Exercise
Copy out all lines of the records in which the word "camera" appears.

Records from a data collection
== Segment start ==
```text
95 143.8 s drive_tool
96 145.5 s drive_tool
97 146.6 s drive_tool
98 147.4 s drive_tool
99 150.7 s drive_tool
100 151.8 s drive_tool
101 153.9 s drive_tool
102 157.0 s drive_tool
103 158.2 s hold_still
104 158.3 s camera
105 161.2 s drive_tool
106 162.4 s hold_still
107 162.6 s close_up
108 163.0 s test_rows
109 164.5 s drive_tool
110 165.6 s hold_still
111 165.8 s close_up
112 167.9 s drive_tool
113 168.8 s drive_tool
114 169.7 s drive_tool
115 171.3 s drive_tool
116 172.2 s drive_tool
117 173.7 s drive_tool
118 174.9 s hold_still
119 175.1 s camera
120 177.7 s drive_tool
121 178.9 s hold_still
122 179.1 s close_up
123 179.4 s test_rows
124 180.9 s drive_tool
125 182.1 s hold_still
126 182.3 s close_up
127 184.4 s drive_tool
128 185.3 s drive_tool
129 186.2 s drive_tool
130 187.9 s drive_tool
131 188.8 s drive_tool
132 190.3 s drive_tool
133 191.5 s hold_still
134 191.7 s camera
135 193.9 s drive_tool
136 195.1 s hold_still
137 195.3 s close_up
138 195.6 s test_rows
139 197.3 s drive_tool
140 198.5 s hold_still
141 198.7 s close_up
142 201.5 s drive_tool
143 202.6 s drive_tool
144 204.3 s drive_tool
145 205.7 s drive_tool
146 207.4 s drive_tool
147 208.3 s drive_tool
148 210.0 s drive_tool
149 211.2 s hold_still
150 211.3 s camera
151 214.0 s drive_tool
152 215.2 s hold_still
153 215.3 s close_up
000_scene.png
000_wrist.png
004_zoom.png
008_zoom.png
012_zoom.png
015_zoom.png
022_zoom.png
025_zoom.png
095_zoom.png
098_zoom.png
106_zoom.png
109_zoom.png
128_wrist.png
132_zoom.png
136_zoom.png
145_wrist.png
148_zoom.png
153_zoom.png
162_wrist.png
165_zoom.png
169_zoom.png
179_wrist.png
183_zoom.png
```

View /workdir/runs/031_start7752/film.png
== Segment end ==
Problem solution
104 158.3 s camera
119 175.1 s camera
134 191.7 s camera
150 211.3 s camera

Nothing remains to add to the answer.